Avons-nous tout le recul nécessaire pour en faire une bonne
analyse? Les journaux et les revues publient la réflexion
de grands spécialistes. Des propos, pour la plupart, fort
pertinents. Ce billet veut ajouter son grain de sel.
La plupart des chrétiens _ qu’ils soient catholiques
ou non _ diront que la liturgie est la plus grande révolution
opérée par le concile. Il est vrai que le changement
a été retentissant. Le jour et la nuit. Les jeunes
générations ne peuvent imaginer l’écart
entre autrefois et maintenant. Il reste encore beaucoup de travail
à faire pour réaliser pleinement les attentes des
pères conciliaires. Peut-être surtout des conversions
intérieures, un changement de mentalité à opérer,
de vieux réflexes à abandonner.
Le concile a ouvert de nouveau la Bible. Depuis quelques siècles,
celle-ci dormait paisiblement au fond des tiroirs. On cherchait
et trouvait ailleurs la Parole de Dieu, négligeant ce lieu
principal où Dieu s’adresse à son peuple, à
nous. Le mouvement de retour à la Bible était lancé
depuis plusieurs années, notamment grâce à l’école
biblique de Jérusalem. Mais Vatican II a canalisé
la réflexion et dynamisé les efforts en ce domaine.

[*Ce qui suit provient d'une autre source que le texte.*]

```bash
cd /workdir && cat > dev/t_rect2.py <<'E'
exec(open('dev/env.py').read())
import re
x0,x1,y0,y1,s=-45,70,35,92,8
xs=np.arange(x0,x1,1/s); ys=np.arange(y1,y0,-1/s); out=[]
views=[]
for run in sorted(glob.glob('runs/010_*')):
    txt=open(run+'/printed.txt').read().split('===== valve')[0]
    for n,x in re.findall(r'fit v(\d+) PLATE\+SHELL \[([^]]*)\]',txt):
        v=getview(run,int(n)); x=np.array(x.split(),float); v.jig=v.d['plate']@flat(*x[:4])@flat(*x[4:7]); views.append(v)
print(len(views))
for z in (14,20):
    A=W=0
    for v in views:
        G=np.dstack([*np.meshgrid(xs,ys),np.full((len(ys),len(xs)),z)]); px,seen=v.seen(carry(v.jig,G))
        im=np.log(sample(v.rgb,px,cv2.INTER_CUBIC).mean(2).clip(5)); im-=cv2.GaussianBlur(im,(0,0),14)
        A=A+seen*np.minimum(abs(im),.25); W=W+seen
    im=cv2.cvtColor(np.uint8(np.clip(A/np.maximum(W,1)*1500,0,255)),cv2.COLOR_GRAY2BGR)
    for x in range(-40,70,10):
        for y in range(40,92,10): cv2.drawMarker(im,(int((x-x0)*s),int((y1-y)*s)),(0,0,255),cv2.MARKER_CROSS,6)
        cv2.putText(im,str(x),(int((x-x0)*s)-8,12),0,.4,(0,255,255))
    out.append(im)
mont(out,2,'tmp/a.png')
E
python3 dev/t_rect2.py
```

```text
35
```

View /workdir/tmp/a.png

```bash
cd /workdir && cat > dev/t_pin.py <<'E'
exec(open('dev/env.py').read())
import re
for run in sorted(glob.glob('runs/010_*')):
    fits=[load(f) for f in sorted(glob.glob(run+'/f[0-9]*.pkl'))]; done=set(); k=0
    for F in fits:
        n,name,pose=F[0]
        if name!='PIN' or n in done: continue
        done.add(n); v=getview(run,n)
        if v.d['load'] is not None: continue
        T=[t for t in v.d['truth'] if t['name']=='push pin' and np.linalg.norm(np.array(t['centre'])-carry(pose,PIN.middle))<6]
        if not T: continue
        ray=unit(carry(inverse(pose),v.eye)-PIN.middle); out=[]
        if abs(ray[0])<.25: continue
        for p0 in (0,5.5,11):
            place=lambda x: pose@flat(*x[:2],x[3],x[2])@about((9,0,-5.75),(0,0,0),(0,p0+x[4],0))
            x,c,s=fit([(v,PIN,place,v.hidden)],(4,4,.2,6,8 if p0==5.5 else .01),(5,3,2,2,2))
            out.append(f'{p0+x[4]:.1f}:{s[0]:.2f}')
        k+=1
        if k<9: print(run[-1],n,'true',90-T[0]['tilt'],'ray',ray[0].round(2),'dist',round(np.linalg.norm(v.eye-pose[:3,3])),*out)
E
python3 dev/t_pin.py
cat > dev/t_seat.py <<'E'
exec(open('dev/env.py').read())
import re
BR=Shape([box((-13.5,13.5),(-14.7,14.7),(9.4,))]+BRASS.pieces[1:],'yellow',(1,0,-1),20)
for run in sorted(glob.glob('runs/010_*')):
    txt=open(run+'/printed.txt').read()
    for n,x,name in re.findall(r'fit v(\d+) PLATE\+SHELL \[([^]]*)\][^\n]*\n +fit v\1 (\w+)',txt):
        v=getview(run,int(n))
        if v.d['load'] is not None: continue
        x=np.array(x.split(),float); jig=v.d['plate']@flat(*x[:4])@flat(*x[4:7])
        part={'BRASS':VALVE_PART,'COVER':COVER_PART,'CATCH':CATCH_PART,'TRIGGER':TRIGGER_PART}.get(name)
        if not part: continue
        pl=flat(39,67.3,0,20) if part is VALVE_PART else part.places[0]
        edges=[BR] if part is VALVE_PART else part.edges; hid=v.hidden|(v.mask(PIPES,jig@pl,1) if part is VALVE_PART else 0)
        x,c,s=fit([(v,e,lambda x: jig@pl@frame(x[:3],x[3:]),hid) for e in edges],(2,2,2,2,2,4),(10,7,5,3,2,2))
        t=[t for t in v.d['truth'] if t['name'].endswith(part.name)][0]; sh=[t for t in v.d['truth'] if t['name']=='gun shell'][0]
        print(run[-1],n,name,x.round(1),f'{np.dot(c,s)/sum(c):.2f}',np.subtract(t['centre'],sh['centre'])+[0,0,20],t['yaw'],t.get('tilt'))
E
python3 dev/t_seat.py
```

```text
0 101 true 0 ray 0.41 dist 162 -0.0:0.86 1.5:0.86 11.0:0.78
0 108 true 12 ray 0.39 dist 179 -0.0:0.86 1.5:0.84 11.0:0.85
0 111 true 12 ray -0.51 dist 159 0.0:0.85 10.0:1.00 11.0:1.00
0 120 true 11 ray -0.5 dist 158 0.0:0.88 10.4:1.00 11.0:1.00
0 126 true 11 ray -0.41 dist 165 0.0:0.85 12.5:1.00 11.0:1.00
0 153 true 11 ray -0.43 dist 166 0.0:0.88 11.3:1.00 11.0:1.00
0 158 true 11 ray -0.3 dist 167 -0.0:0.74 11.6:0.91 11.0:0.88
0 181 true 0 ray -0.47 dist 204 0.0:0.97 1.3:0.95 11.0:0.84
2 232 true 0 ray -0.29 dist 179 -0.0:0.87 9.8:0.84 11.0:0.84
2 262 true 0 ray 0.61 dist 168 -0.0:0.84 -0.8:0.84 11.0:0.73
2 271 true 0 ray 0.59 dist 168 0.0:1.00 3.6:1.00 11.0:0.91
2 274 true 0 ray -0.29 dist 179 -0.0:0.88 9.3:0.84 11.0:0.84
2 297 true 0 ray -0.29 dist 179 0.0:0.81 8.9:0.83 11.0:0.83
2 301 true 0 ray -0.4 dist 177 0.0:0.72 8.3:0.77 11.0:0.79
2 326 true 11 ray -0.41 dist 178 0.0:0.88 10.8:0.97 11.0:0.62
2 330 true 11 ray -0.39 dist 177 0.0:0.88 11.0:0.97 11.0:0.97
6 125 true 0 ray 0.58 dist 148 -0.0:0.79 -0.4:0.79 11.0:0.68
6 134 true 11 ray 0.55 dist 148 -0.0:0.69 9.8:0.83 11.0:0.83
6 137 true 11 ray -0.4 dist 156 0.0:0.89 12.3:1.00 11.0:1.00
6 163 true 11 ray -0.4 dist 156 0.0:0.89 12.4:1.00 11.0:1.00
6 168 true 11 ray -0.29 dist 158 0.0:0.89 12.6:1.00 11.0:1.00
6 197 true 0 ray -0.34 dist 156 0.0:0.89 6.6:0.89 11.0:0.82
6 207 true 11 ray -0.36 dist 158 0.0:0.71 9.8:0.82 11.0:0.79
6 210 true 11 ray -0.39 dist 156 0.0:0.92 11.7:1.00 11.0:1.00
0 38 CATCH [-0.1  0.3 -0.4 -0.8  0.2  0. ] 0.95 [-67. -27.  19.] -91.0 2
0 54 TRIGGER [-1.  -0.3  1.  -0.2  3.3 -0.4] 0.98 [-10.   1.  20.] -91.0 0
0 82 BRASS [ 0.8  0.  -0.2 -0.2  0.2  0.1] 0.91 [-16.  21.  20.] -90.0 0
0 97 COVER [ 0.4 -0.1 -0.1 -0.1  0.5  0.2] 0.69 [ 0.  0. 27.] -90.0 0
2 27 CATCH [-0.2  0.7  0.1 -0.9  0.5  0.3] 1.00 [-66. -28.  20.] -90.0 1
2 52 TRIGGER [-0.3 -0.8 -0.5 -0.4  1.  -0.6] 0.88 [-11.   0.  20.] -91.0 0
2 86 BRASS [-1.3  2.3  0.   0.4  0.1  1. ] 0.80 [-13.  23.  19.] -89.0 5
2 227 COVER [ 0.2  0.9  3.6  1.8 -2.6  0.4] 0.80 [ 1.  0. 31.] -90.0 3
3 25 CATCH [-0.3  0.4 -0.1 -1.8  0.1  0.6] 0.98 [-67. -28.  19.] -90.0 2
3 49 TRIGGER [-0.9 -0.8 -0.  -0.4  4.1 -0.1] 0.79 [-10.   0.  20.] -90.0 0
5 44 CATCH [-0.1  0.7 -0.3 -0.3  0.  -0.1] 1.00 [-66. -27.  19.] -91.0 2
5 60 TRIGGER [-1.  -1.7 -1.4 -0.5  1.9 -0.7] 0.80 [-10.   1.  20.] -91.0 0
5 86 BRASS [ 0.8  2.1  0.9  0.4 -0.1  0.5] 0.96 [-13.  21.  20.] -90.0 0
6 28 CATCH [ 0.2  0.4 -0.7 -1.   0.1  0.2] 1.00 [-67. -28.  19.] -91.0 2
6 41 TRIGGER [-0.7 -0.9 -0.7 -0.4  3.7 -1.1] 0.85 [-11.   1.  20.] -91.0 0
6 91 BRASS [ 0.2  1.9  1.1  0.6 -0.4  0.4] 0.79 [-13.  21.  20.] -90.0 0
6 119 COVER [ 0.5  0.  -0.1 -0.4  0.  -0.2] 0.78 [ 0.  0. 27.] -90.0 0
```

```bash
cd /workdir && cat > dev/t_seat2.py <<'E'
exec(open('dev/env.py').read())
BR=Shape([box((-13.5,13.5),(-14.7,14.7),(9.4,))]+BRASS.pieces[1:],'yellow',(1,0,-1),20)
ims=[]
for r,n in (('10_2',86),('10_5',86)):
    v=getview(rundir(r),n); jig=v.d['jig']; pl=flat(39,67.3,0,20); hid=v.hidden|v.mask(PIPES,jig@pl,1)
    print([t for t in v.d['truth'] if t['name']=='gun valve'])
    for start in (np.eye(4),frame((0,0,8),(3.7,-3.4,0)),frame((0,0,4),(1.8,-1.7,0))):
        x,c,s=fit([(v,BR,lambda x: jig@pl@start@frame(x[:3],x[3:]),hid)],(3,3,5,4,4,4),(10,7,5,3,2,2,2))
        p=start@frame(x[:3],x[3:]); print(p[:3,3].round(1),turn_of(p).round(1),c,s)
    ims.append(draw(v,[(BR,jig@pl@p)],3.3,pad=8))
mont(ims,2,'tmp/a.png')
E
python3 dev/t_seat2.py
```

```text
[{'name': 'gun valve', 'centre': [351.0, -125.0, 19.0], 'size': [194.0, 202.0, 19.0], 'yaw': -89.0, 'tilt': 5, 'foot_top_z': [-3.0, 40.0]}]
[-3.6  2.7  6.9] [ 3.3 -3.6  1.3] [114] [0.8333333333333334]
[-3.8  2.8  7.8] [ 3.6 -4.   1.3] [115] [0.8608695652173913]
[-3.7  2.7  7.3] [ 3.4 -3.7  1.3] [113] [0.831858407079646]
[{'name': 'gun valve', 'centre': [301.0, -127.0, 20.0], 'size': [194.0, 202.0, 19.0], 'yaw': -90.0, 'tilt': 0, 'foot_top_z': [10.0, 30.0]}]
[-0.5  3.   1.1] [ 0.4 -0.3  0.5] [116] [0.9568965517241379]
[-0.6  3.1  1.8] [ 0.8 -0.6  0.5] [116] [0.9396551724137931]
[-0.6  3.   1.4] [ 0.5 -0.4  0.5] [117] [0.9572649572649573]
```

Au point que nous nous demandons maintenant: comment avons-nous
pu ignorer aussi longtemps ce qui est au coeur de notre foi, ce
qui la nourrit et en donne le sens?
Jean XXIII et, après lui, Paul VI ont soutenu le dialogue
oecuménique qui, jusque-là, se faisait plutôt
discret. De formidables rapprochements ont été opérés
dans le cadre du concile. Les déclarations, les décrets
et autres messages sur la question ont conduit à une meilleure
compréhension mutuelle. L’unité est possible,
nous y croyons même si les pas sont lents. Surtout peut-être
parce qu’ils sont lents, car les apprivoisements demandent
du temps. Nous connaissons aussi d’autres rapprochements grâce
au concile et dans son prolongement: avec les juifs, les musulmans,
les bouddhistes. Jean-Paul II a poursuivi la démarche, notamment
dans les rencontres d’Assise, rencontres qui ont suscité
d’autres initiatives semblables un peu partout à travers
le monde.
Le concile a bousculé les choses, les institutions, surtout
les personnes. Les changements sont énormes. Ils sont réalisés
rapidement, à la vitesse des transformations sociales. Certains
le regrettent. D’autres considèrent qu’il y a
là une grâce, la principale grâce du concile.
L’église est redevenue itinérante. Elle a repris
le bâton du pèlerin. Elle s’est engagée
sur la route de ses ancêtres pour un nouvel exode. À
la suite du Christ, elle veut résolument marcher vers Jérusalem,
vers une terre que Dieu continue de promettre, une terre toujours
en avant, une promesse qui garde constamment en marche.
Au pied du Sinaï, à attendre Moïse, les Hébreux
ont fini par réinventer des idoles. Une église qui
s’arrête de marcher risque facilement de créer
de nouveaux absolus et de perdre sa nature. Elle risque de ne plus
être en cheminement.
C’est dans la liberté que nous inspirent les béatitudes
que nous devons continuer de changer. Nous le ferons non seulement
pour être fidèles au concile Vatican II, mais aussi
parce que Dieu nous veut en marche, parce que le Christ nous entraîne
dans son propre pèlerinage, parce que l’église
ne peut continuer de vivre qu’en gardant son regard tournée
vers l’avenir, dans l’attente active de son Seigneur.
Changer, c’est vivre, comme dirait l’Esprit Saint!